Las reacciones ante la presencia de un grillo en el trabajo

“Paraspara Devo Bhava”

Una de las cosas que me gustan donde trabajo es que el edificio está rodeado de naturaleza. Algunas veces se cuelan animalillos dentro y mientras se va acercando el verano los grillos parecen cogerle cariño al lugar.

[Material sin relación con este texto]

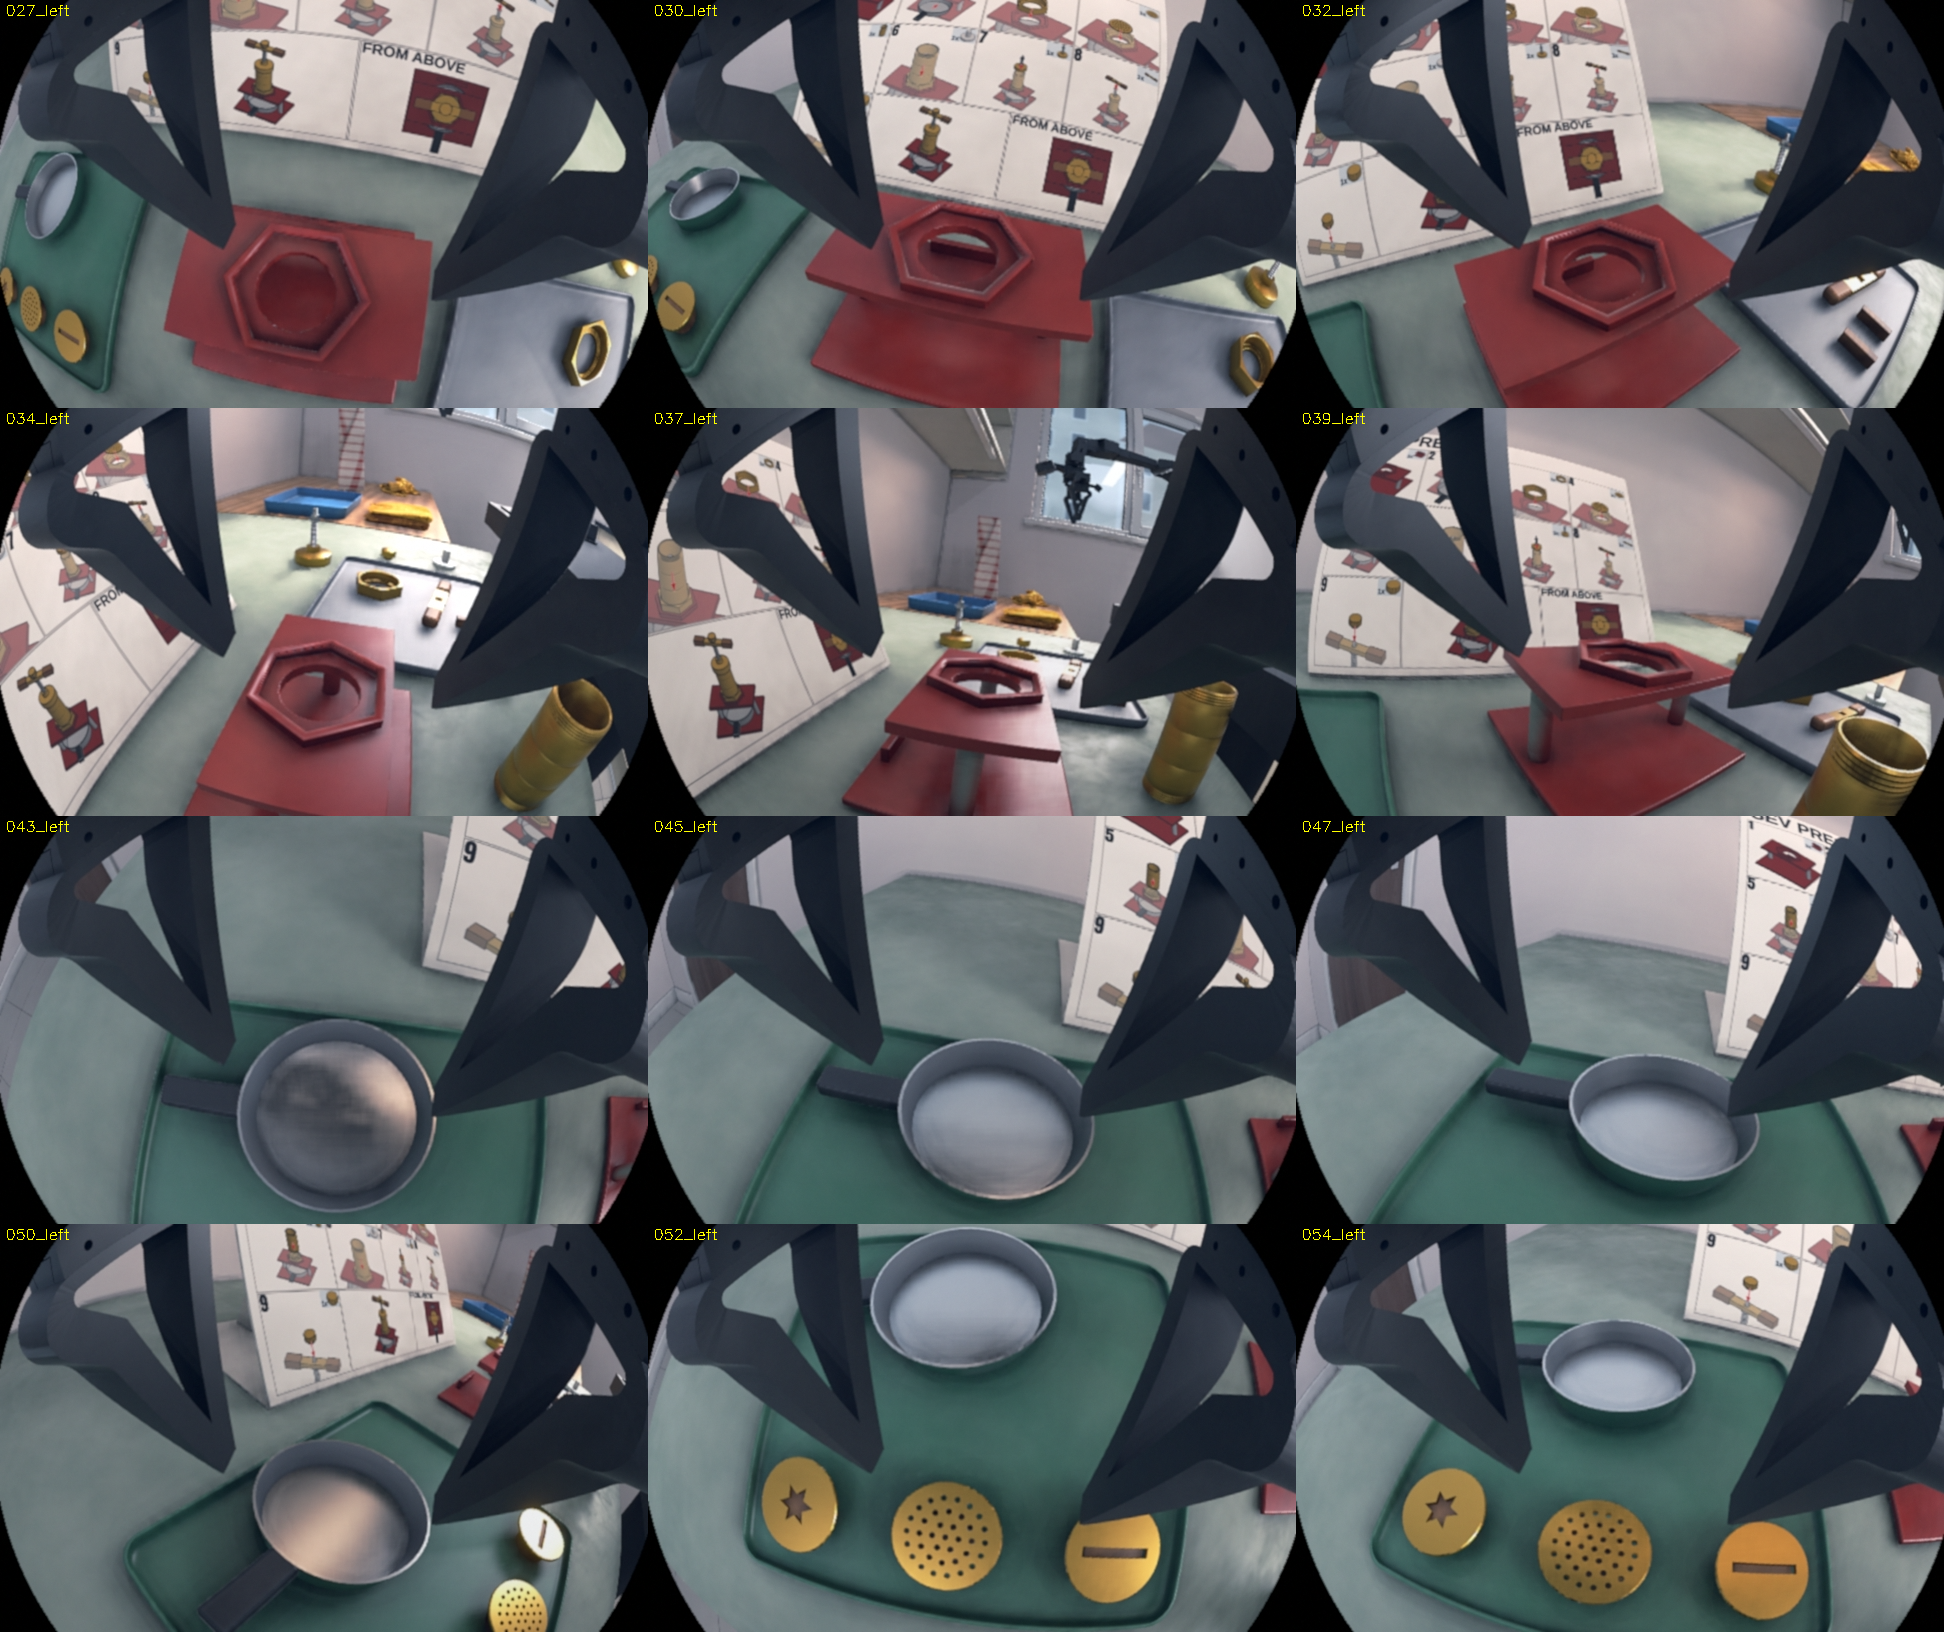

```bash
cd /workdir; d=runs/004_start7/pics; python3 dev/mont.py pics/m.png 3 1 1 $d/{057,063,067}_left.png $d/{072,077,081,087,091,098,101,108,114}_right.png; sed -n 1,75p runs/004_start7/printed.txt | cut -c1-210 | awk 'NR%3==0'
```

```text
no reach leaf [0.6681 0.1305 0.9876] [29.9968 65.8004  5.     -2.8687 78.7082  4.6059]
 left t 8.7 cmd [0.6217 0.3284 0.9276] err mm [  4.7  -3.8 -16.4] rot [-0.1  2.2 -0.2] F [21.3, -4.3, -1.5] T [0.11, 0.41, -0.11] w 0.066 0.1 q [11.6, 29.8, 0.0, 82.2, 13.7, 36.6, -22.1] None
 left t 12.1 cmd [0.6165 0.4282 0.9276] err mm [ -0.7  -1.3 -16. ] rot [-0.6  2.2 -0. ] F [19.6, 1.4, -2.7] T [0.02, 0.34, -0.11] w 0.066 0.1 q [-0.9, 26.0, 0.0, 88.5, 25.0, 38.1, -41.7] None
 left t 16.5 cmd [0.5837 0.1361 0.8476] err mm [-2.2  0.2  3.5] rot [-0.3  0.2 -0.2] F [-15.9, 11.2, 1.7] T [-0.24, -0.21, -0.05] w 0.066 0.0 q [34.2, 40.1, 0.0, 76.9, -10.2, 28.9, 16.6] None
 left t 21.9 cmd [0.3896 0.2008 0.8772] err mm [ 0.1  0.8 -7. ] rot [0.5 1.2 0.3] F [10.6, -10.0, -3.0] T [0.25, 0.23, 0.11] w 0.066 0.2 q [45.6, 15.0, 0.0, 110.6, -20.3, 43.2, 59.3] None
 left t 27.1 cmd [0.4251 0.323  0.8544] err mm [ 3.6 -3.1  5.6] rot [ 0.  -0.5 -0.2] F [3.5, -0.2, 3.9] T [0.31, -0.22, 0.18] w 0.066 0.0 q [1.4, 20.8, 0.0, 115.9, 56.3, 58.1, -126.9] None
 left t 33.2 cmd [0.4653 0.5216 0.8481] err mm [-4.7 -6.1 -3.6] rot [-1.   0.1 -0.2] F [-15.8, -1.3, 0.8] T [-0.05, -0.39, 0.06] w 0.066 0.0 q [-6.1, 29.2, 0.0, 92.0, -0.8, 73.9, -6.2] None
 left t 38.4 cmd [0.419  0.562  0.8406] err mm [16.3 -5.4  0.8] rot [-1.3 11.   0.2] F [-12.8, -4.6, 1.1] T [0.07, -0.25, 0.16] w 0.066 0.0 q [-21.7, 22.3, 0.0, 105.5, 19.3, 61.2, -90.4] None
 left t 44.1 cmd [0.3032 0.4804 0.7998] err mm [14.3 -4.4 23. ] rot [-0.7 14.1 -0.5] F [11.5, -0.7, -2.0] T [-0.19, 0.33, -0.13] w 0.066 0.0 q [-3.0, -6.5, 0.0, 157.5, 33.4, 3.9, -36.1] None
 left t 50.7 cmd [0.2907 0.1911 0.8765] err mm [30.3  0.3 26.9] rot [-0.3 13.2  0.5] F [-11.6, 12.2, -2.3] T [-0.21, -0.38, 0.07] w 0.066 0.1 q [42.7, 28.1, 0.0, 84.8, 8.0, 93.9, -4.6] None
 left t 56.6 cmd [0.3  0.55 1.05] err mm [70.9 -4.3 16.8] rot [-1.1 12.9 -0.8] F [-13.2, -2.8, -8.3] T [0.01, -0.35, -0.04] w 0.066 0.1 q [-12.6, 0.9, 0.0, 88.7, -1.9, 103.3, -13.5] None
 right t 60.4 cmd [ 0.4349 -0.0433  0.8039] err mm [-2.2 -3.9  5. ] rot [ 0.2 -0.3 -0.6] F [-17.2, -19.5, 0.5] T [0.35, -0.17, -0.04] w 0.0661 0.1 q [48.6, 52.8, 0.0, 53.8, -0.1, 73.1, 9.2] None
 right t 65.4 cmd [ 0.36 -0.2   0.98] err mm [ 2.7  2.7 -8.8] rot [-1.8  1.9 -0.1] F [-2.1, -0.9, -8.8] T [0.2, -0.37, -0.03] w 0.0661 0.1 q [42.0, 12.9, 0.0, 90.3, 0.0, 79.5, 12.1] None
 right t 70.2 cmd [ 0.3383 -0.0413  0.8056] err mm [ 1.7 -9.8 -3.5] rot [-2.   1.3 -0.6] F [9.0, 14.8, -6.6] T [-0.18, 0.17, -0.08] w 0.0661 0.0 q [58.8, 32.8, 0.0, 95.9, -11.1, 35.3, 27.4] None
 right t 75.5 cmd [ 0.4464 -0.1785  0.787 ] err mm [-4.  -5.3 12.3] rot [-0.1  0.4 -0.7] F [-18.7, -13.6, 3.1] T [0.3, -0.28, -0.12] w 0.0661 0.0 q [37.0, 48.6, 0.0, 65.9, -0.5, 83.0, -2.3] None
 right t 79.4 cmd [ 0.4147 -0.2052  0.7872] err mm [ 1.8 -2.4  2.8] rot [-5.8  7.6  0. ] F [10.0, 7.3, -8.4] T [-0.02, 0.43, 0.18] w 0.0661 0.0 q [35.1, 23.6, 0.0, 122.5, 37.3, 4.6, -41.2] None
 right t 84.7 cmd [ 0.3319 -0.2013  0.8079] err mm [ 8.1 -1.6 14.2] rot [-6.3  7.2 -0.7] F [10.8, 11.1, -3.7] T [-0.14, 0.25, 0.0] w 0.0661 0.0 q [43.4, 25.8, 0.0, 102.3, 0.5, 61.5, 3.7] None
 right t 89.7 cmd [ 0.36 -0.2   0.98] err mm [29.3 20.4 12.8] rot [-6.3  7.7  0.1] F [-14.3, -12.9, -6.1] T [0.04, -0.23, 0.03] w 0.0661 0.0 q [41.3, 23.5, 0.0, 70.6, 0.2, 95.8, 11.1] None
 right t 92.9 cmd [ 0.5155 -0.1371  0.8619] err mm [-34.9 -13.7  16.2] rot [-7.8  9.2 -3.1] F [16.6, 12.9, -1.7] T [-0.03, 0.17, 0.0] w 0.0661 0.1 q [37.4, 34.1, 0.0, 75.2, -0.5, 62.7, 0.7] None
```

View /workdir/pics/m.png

Hoy amanecimos con la presencia de un grillo en uno de los cuartos de la entrada del edificio. Estos animales difíciles de encontrar, pues en cuanto te escuchan se callan, parecen incansables en su melodía que causa multitud de respuestas divertidas entre las personas.

El grillo no deja indiferente a nadie, desde los que no les gusta absolutamente su sonido (rectifico, estas personas dicen ruido), pasando por los chistes que se pueden hacer, hasta los que como yo aprecian ese sonido rítmico y constante que me conecta con la naturaleza.

Me gusta cerrar los ojos y pensar que estoy mirando el cielo estrellado junto a mi compañera… ¡Qué sensación más agradable! Así surge en mí una enorme gratitud por ese animalito tan pequeño pero que tanto se hace notar.

Y esta mañana en concreto, esta situación me llevó a contemplar la similitud con tantos aspectos de la vida y de la práctica donde la situación es valorada por mis juicios que hacen que se deforme dándole un matiz negativo o de repulsa.

El grillo ha parado de cantar… ahora vuelve a quedar el sonido continuo, mecánico y sin vida de las máquinas que hay en el edificio… algunas personas vuelven a respirar.